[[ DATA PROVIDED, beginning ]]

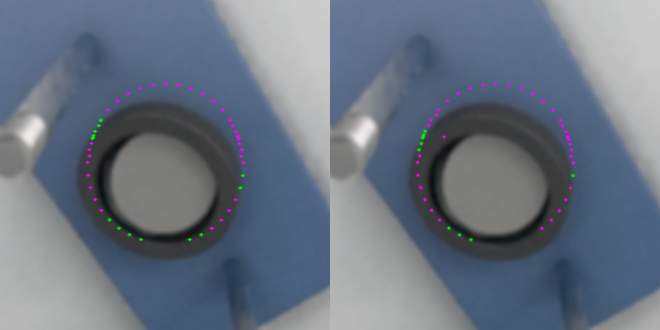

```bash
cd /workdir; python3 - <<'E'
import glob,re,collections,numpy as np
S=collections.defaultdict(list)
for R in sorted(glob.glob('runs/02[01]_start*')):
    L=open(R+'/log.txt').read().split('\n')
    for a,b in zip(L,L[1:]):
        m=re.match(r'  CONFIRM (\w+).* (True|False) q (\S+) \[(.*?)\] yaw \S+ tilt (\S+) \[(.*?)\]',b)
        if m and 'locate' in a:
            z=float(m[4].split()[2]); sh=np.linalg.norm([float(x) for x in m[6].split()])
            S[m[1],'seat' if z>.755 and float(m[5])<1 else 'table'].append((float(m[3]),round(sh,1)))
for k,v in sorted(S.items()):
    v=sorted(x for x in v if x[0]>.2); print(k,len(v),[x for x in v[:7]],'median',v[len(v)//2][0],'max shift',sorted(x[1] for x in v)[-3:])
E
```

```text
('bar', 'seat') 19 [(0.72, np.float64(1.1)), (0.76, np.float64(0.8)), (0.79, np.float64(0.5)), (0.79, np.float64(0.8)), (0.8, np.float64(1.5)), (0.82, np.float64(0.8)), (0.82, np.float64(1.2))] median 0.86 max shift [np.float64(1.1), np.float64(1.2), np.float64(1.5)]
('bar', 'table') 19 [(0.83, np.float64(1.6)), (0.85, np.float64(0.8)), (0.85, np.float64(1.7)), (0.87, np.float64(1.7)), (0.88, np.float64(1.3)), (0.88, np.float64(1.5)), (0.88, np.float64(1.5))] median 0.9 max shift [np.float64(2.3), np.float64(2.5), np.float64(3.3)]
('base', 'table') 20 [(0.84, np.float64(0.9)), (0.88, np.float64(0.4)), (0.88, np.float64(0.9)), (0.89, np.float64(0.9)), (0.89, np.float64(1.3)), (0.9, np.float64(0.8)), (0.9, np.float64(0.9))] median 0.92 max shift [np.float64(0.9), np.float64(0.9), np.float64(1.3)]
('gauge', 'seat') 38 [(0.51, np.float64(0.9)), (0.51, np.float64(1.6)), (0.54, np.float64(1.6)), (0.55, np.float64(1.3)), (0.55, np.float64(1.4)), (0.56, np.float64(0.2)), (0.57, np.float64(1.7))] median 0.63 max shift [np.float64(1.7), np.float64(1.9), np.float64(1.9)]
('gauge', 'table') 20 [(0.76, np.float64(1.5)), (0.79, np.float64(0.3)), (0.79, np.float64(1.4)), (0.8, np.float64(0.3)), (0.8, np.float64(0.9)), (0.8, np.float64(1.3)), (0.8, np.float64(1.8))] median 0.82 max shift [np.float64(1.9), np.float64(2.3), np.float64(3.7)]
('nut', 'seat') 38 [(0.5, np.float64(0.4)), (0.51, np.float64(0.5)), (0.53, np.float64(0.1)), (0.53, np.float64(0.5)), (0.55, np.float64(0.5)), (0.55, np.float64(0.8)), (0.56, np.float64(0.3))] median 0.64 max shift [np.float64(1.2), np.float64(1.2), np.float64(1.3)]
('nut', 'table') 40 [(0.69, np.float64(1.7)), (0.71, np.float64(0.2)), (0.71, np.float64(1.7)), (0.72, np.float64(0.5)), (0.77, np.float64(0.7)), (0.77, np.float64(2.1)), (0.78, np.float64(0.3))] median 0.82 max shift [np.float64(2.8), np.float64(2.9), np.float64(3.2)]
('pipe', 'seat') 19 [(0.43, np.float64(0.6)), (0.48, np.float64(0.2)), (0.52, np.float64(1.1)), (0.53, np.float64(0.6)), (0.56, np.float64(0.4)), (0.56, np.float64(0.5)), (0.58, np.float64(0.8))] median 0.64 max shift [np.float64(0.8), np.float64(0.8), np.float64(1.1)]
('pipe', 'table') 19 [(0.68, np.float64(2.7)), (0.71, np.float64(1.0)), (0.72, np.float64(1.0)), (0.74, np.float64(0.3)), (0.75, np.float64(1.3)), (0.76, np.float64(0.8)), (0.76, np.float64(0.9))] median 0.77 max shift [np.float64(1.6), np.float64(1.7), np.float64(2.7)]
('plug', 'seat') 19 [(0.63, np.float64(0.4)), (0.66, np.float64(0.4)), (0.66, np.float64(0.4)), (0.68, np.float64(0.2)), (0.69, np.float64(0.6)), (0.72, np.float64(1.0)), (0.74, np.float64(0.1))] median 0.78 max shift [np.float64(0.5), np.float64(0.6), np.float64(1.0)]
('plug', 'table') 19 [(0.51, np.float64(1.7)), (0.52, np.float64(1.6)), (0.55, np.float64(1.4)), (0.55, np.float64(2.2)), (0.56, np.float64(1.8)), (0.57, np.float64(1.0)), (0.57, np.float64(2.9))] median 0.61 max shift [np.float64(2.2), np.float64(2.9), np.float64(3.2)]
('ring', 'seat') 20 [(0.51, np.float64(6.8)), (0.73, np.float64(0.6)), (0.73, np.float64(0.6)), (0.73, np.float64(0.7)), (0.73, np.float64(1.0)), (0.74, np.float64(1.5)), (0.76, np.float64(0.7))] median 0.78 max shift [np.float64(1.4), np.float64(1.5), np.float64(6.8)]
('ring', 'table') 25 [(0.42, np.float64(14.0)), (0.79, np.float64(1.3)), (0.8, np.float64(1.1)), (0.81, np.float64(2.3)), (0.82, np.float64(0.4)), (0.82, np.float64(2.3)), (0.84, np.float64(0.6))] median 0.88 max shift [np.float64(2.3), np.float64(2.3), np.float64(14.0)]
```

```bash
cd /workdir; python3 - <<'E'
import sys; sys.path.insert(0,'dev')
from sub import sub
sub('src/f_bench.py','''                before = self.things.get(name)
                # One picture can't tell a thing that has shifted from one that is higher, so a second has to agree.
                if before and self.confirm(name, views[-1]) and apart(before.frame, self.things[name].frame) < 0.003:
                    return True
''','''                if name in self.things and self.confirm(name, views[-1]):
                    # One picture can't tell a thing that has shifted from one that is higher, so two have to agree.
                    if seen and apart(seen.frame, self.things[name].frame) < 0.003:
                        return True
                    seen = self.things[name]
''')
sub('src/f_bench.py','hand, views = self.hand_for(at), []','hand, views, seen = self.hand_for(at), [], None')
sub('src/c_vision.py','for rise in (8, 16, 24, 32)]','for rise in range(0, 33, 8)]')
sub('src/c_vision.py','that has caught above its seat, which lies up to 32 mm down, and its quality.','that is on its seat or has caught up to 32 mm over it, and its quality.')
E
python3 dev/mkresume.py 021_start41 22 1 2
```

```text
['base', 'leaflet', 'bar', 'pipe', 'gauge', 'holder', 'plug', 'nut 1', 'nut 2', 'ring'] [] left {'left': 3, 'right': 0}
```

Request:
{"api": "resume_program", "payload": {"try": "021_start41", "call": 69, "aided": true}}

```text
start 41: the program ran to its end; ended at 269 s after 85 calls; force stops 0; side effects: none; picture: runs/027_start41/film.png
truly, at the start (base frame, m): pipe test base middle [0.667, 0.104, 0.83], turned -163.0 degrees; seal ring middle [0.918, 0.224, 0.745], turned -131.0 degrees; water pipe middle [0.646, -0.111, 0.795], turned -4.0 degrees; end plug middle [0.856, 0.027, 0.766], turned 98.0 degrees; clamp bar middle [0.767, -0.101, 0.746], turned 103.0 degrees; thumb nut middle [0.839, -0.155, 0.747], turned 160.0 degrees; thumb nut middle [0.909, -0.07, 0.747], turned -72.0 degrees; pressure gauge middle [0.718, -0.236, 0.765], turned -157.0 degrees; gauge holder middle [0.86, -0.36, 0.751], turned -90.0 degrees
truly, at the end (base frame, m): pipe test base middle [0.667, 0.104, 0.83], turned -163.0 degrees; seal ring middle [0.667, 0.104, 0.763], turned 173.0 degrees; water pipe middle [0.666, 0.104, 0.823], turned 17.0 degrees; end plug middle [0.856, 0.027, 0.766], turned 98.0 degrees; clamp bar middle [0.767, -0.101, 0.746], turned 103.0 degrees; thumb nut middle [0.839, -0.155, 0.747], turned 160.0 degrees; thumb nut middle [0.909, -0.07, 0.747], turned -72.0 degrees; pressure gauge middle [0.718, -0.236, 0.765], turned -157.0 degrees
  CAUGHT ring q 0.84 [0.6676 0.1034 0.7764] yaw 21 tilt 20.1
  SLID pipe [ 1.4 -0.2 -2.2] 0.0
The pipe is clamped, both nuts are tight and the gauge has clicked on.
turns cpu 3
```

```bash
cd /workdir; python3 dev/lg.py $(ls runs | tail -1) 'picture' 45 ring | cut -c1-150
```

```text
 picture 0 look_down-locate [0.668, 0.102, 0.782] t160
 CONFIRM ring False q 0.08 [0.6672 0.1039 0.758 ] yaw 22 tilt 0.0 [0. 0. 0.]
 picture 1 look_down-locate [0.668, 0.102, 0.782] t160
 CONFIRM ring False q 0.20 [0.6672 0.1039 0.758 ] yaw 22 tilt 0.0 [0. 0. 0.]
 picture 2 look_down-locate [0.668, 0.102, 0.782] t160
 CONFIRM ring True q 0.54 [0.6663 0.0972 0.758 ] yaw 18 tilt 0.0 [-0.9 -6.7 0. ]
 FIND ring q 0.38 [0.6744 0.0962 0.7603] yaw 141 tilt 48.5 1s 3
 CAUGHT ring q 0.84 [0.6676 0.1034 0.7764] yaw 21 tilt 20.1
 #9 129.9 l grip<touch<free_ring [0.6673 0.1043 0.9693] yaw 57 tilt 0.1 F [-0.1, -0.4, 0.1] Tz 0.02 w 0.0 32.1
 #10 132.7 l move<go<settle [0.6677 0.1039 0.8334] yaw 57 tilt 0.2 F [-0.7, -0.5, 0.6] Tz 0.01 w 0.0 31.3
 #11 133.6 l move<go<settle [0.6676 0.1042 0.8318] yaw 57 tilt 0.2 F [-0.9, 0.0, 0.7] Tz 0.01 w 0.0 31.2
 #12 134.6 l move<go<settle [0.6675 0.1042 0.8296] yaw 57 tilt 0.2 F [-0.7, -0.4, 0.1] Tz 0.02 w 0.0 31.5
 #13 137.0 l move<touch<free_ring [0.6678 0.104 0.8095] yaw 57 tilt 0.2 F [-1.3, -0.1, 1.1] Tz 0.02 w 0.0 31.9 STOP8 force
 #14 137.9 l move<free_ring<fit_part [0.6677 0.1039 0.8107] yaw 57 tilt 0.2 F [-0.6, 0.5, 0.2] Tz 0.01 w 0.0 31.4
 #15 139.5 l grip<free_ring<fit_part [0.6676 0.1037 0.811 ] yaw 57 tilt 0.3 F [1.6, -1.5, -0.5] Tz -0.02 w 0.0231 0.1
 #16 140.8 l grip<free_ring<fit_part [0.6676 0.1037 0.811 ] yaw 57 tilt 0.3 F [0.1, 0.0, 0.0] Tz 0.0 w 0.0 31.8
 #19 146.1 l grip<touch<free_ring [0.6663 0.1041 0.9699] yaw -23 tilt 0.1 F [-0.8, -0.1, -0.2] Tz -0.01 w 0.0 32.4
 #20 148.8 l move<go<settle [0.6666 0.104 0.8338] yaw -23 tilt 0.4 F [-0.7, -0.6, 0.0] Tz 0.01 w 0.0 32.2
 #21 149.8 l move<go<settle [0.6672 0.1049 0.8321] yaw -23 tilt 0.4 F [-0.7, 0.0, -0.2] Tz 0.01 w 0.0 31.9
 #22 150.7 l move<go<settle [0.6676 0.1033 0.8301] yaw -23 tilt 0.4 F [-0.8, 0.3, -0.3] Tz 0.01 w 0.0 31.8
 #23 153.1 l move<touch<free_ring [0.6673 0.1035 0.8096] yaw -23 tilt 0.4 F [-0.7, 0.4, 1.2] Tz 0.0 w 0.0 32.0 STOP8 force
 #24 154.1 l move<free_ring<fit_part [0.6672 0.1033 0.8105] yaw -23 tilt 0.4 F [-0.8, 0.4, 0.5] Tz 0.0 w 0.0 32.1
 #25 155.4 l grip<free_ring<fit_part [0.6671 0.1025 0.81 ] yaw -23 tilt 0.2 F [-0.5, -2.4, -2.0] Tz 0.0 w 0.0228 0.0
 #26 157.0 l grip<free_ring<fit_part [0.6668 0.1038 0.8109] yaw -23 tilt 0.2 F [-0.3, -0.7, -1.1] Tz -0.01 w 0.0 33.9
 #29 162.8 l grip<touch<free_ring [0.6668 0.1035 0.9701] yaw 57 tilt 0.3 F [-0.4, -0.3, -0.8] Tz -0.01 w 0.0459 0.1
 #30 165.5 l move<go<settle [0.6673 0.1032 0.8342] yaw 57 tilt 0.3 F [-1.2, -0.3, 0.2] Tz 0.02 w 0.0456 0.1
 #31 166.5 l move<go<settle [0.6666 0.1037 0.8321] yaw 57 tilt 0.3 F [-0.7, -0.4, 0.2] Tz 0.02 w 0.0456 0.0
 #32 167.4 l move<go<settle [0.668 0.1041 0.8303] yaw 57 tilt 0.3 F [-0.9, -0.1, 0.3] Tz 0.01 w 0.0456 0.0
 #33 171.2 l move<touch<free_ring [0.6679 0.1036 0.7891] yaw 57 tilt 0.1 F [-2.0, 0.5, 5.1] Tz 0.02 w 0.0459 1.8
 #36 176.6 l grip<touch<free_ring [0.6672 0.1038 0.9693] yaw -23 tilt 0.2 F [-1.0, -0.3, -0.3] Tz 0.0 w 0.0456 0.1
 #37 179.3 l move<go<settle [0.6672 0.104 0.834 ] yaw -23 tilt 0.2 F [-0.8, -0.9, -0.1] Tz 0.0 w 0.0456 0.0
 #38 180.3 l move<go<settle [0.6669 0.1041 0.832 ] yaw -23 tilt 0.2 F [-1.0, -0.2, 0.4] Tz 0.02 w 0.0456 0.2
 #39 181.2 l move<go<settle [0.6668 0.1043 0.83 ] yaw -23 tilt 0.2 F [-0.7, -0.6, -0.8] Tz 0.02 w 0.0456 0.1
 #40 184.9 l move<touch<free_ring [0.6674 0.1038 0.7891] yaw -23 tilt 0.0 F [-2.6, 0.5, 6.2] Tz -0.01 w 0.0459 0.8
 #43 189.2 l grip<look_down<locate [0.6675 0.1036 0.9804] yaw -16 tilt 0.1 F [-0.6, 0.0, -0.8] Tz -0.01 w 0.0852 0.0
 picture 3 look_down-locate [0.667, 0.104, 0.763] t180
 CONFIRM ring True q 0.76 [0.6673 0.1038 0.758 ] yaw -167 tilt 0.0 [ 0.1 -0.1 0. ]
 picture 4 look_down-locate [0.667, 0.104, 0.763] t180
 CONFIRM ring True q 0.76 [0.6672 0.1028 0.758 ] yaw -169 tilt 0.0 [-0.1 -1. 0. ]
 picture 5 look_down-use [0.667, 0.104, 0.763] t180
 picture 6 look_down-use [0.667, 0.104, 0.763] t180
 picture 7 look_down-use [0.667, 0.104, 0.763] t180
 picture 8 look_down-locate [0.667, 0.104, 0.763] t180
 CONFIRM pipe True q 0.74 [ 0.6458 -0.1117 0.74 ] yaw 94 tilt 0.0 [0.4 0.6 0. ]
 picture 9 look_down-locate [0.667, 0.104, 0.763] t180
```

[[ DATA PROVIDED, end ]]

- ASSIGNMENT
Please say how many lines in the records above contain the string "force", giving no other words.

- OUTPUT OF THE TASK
3